Page:History of Iowa From the Earliest Times to the Beginning of the Twentieth Century Volume 1.djvu/471

From Wikisource
Jump to navigation Jump to search
This page has been validated.

CHAPTER XXVI

WHILE the events recorded in the previous chapters were transpiring, four young women, who had been dragged from their homes by the merciless savages, were cowering in the Indian camp. Soon after their repulse at the Thomas cabin the Indians loaded their ponies, squaws and captives with plunder and started westward. Mrs. Thatcher was ill of a fever and scarcely able to walk, but the savages had no mercy. She was compelled to carry a heavy load and wade through snow and ice cold water, sometimes up to her waist. At night she was forced to cut and carry wood and assist in all the camp drudgery until she often sunk fainting in the snow. When she at last could go no longer, she was lashed to the back of a pony and carried along. She bore her sufferings with great patience in the knowledge that her husband, to whom she was devotedly attached, had escaped the massacre and would do all in his power for her rescue.

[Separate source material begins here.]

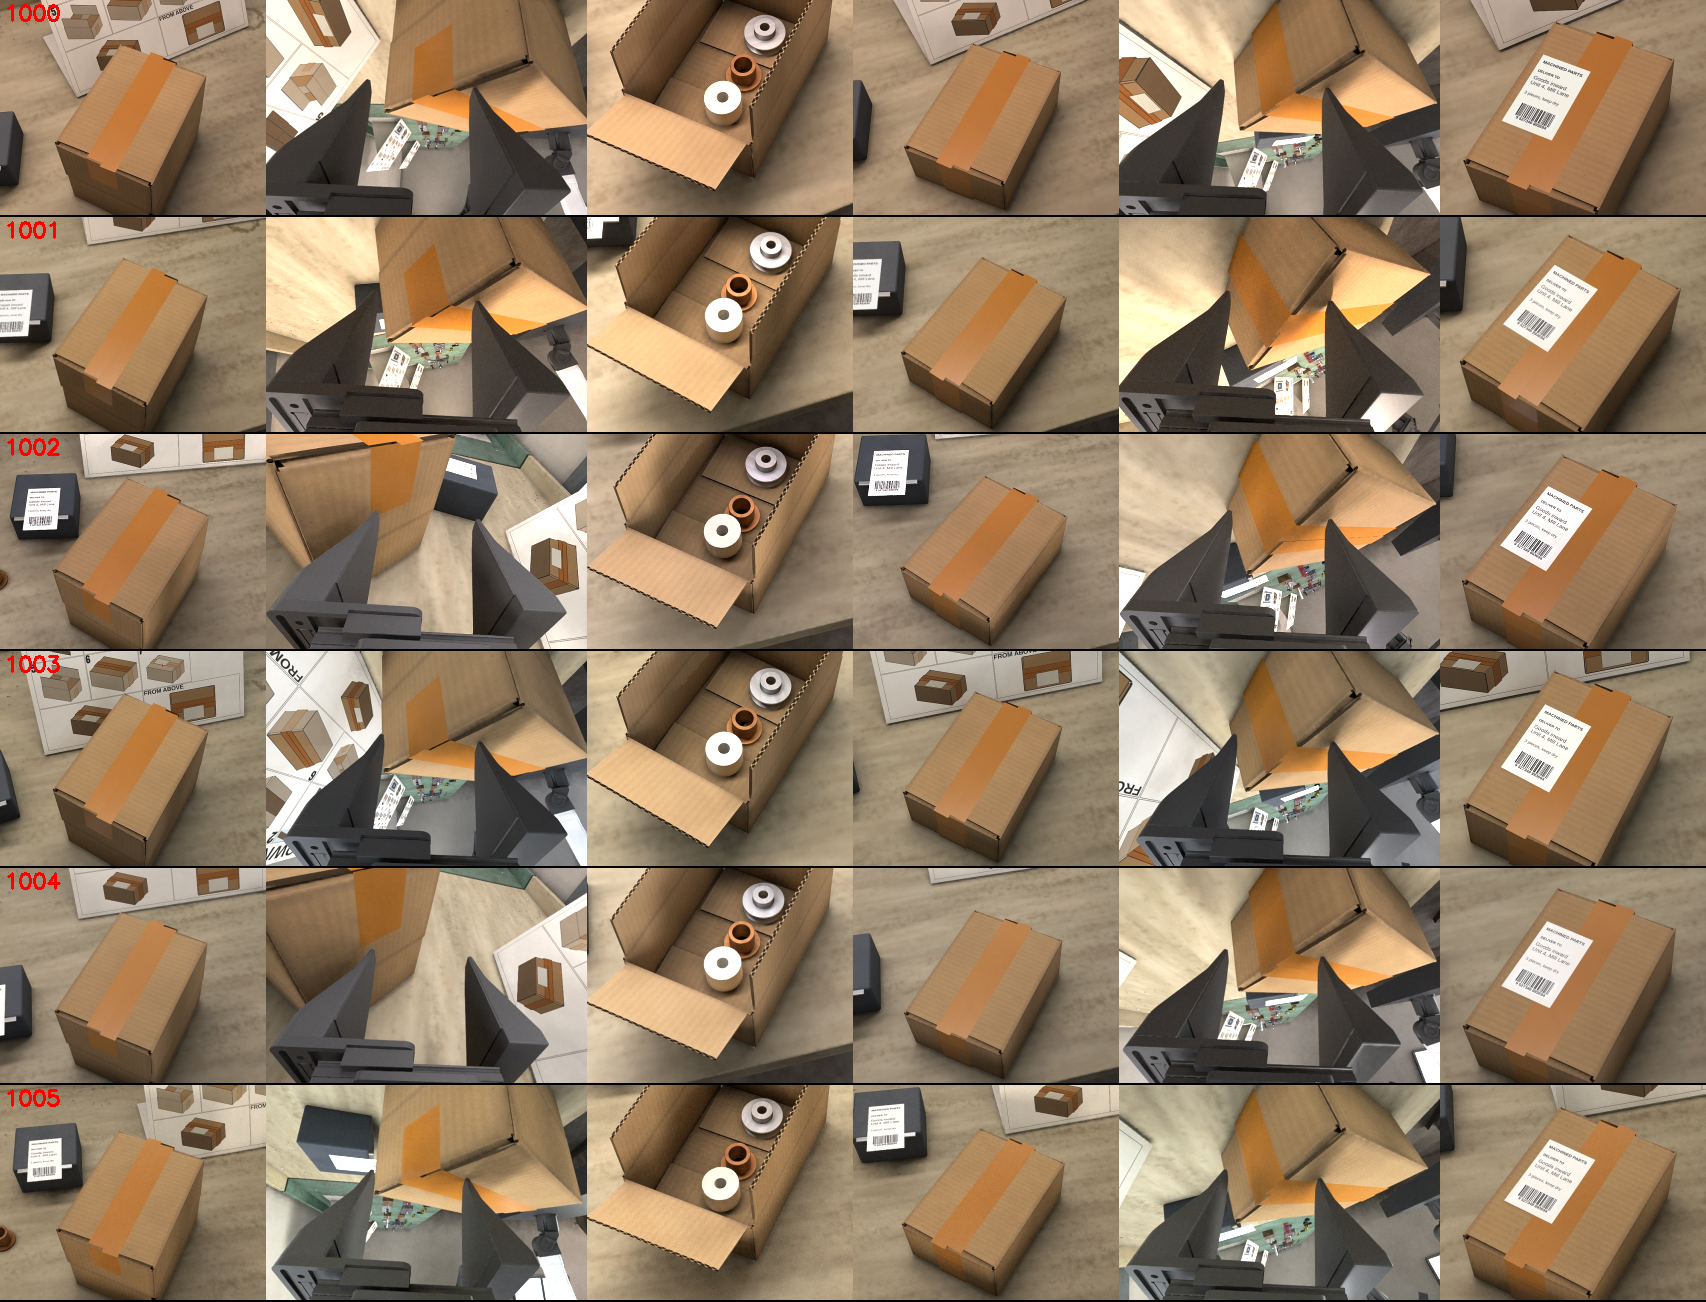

On the third day the Indians discovered that they were pursued by a company of soldiers. The warriors prepared for battle, while the squaws hastily tore down the tents and hid among the willows. One Indian was left with the captive women with orders to kill them when the attack began. An Indian sentinel in a tree watched the soldiers and signaled their movements to the warriors. After an hour and a half of intense excitement on the part of the Indians and captives it was known that the soldiers had turned back and abandoned the pursuit. The pursuing party was a detachment of twenty-four men, under Lieutenant Murray, which had been sent by Cap- [Vol. 1]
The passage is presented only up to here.